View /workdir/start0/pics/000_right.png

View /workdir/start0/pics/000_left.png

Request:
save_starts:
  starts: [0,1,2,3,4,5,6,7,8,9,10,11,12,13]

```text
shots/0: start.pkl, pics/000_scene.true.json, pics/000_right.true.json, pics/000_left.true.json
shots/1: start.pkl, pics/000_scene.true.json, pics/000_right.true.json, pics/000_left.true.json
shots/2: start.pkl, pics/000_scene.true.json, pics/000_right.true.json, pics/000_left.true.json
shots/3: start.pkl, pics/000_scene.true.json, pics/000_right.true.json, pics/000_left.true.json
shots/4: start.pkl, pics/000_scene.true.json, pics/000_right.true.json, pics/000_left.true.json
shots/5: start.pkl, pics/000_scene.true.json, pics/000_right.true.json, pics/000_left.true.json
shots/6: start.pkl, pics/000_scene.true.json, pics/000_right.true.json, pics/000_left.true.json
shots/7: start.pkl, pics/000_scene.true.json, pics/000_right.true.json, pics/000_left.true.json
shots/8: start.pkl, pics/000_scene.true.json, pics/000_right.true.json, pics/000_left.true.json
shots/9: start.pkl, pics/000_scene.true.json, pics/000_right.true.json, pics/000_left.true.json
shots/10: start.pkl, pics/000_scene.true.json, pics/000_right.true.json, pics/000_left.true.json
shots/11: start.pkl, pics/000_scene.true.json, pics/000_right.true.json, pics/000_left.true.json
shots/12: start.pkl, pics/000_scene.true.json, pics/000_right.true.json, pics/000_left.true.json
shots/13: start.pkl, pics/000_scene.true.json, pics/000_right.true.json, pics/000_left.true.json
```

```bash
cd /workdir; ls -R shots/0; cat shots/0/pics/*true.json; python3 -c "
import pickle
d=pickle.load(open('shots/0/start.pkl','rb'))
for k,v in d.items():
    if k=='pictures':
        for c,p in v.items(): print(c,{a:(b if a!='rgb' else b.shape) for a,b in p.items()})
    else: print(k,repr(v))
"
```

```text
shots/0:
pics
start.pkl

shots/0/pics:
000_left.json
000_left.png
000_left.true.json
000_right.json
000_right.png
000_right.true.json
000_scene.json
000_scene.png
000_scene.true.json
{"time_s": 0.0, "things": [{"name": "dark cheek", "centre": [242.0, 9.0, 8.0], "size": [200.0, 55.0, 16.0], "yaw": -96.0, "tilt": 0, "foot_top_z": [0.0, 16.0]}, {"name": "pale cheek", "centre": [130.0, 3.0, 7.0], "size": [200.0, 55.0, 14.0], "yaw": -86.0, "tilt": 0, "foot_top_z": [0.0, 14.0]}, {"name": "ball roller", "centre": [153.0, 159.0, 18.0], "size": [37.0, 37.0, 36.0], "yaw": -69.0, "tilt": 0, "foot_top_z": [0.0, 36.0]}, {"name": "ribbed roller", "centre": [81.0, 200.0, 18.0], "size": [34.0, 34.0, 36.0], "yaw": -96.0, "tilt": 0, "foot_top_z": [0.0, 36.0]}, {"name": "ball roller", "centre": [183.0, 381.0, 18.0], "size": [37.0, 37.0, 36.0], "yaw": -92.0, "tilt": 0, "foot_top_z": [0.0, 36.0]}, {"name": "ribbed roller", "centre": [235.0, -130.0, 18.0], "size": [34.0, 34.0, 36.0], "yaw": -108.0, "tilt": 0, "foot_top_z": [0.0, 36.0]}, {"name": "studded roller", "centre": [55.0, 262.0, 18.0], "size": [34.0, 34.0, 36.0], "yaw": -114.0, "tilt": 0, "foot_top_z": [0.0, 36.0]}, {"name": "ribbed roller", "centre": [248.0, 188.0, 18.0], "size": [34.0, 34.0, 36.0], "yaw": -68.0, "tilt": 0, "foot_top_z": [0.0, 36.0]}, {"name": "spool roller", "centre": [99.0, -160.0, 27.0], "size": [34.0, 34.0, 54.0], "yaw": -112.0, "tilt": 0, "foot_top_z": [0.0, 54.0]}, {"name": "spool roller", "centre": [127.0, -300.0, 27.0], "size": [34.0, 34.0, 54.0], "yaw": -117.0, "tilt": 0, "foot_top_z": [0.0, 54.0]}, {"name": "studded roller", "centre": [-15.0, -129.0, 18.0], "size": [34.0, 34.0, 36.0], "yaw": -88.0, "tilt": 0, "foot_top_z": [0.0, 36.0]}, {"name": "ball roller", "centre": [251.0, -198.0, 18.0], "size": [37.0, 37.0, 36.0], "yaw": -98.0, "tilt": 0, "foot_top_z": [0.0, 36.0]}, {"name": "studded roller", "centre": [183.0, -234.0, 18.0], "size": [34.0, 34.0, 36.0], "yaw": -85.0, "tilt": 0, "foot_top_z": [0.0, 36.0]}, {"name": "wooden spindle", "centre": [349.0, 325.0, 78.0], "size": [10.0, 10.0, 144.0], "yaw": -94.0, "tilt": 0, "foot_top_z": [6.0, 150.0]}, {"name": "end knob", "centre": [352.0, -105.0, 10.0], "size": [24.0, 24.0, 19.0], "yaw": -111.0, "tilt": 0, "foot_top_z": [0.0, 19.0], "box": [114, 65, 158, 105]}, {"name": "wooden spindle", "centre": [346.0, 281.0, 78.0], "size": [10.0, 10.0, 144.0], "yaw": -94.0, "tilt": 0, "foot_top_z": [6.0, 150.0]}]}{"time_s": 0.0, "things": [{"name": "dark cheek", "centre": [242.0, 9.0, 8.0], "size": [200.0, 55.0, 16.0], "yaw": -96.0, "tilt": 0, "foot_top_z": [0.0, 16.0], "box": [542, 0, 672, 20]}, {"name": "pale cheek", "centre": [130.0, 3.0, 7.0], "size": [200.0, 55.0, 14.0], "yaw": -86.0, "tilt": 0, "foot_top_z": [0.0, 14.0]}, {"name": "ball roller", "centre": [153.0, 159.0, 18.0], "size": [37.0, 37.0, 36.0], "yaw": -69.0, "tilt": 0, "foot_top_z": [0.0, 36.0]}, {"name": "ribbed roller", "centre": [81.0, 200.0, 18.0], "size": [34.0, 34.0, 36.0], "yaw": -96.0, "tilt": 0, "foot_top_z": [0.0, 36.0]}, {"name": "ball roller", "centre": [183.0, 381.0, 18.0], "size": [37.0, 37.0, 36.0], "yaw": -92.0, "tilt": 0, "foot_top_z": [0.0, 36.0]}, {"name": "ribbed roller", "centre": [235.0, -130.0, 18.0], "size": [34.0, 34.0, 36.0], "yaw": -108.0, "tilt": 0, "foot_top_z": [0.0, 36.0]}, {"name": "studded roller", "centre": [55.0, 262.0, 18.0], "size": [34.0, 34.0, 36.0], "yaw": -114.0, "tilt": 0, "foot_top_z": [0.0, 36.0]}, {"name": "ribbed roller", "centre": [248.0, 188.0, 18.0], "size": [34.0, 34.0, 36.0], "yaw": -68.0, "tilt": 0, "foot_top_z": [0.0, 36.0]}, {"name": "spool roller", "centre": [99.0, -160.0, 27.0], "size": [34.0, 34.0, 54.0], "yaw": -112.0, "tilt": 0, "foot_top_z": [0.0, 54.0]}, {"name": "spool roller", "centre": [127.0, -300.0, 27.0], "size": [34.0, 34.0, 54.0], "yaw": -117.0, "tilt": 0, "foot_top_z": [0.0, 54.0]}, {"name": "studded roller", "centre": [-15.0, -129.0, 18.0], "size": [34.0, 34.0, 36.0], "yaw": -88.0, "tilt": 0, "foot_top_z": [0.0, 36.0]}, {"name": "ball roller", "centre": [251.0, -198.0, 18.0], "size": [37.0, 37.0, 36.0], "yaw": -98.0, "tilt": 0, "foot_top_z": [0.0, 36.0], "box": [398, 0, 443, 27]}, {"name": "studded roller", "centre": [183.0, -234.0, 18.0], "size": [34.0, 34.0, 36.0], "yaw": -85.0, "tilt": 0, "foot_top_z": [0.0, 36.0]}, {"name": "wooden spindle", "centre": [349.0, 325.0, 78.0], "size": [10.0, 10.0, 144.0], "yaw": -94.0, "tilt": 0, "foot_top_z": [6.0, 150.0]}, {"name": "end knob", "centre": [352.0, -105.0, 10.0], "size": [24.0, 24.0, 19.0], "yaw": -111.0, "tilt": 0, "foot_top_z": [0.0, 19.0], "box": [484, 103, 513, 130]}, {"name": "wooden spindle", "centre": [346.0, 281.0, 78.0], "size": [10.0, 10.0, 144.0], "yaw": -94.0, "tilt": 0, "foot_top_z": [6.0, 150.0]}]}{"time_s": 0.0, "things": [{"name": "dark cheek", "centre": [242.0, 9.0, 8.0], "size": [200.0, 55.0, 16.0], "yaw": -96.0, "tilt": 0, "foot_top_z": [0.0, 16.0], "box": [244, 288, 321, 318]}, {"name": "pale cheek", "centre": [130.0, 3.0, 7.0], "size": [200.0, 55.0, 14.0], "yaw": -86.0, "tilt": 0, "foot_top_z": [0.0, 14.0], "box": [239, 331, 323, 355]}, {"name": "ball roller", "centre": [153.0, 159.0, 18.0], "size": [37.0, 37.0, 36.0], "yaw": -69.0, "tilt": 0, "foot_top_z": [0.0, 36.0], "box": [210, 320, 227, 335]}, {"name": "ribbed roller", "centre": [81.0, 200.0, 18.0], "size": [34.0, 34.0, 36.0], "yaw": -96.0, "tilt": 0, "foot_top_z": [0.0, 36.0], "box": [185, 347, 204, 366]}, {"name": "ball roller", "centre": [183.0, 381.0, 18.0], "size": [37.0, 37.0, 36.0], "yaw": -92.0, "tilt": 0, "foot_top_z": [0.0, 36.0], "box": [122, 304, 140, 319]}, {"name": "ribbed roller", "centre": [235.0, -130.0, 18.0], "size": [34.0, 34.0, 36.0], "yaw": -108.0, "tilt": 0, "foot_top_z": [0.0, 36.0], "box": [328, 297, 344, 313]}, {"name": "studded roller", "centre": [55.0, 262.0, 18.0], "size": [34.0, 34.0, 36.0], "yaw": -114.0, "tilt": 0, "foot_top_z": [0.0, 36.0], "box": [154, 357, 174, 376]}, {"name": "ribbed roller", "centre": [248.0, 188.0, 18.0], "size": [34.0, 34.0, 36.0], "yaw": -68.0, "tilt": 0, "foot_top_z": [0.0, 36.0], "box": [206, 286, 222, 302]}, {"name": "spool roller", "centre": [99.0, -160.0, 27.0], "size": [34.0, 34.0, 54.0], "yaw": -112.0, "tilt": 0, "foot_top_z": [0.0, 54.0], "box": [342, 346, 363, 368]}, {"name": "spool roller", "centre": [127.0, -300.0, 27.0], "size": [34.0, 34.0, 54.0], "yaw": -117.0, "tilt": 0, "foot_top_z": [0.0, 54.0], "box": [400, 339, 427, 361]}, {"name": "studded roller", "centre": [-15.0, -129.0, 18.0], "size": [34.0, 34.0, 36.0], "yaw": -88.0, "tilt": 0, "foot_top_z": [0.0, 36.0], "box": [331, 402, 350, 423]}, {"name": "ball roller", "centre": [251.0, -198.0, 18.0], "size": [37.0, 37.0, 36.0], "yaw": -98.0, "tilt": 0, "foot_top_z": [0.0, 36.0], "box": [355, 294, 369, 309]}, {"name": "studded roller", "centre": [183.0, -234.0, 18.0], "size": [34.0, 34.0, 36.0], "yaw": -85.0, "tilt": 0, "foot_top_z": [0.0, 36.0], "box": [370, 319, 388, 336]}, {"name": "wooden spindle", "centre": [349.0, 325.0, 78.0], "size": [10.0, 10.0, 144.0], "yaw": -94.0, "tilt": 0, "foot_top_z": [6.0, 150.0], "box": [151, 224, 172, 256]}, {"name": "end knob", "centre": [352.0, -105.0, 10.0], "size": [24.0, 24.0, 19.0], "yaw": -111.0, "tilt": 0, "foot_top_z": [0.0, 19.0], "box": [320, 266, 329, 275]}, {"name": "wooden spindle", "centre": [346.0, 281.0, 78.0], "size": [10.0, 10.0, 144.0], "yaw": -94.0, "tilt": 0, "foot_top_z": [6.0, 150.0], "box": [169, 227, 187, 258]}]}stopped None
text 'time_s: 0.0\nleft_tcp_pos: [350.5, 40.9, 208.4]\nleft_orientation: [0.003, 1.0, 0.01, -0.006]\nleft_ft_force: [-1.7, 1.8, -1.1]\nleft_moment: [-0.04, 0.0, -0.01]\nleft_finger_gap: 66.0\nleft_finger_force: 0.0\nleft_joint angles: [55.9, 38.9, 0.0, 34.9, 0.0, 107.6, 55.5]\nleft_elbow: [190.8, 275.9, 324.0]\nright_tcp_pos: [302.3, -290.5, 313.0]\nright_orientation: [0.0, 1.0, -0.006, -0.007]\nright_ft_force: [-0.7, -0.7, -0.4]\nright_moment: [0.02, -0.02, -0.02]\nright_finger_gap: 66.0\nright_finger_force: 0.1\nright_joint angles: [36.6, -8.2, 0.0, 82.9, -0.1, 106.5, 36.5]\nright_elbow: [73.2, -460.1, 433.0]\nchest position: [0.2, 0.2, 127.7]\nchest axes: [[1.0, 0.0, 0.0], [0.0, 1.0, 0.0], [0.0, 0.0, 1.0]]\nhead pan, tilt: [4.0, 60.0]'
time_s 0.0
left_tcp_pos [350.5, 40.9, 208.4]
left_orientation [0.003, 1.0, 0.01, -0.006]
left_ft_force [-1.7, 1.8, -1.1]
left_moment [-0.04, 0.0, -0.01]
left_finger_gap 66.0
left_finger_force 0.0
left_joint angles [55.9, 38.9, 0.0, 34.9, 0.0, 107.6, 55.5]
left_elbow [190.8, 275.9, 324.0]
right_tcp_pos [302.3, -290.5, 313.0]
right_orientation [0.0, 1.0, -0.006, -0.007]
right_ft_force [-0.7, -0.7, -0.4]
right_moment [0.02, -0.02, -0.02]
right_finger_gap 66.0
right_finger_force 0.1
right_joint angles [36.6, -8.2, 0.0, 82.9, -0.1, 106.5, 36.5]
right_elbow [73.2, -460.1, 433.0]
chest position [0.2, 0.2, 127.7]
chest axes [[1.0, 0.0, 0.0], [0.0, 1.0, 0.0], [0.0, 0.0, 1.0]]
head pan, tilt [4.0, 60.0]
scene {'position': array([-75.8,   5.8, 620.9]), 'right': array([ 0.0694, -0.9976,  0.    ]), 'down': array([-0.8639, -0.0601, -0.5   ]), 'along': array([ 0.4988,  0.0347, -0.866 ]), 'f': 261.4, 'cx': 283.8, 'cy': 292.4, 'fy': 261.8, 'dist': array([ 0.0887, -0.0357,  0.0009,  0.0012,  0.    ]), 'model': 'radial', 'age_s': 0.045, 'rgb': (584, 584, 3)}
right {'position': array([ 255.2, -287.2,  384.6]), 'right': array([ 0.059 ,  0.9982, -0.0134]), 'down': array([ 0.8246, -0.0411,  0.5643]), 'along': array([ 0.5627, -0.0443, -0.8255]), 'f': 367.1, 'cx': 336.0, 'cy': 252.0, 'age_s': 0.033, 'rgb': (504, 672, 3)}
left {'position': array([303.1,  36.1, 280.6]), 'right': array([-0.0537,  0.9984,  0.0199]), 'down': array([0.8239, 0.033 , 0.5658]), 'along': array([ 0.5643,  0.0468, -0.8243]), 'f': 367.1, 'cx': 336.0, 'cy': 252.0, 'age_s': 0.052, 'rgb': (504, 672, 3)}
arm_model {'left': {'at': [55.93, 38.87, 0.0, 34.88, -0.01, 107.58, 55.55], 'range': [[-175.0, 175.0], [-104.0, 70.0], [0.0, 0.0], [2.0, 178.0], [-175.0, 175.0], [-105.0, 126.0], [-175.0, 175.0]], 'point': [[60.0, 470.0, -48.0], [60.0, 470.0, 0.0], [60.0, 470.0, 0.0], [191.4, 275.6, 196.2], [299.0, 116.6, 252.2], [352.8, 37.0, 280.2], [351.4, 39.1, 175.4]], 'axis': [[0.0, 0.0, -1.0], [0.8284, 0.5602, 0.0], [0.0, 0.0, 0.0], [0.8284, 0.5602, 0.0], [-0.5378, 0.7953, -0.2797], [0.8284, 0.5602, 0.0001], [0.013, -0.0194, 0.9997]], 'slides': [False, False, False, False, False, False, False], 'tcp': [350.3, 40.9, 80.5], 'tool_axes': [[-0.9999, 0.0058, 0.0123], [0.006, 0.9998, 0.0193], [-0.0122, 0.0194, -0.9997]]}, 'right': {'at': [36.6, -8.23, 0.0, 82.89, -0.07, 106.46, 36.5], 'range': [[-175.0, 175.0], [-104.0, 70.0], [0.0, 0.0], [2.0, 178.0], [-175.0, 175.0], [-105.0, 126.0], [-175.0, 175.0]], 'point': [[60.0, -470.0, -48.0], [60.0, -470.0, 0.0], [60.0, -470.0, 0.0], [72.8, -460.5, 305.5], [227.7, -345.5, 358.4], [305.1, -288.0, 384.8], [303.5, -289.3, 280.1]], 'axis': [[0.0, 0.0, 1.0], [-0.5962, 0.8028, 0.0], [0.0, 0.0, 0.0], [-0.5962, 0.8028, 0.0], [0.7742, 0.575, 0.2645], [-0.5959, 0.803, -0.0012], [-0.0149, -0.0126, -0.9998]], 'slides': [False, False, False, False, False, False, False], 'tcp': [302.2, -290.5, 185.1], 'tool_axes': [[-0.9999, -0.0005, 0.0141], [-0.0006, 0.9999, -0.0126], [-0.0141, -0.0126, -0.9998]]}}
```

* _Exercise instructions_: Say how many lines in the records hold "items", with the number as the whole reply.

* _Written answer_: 2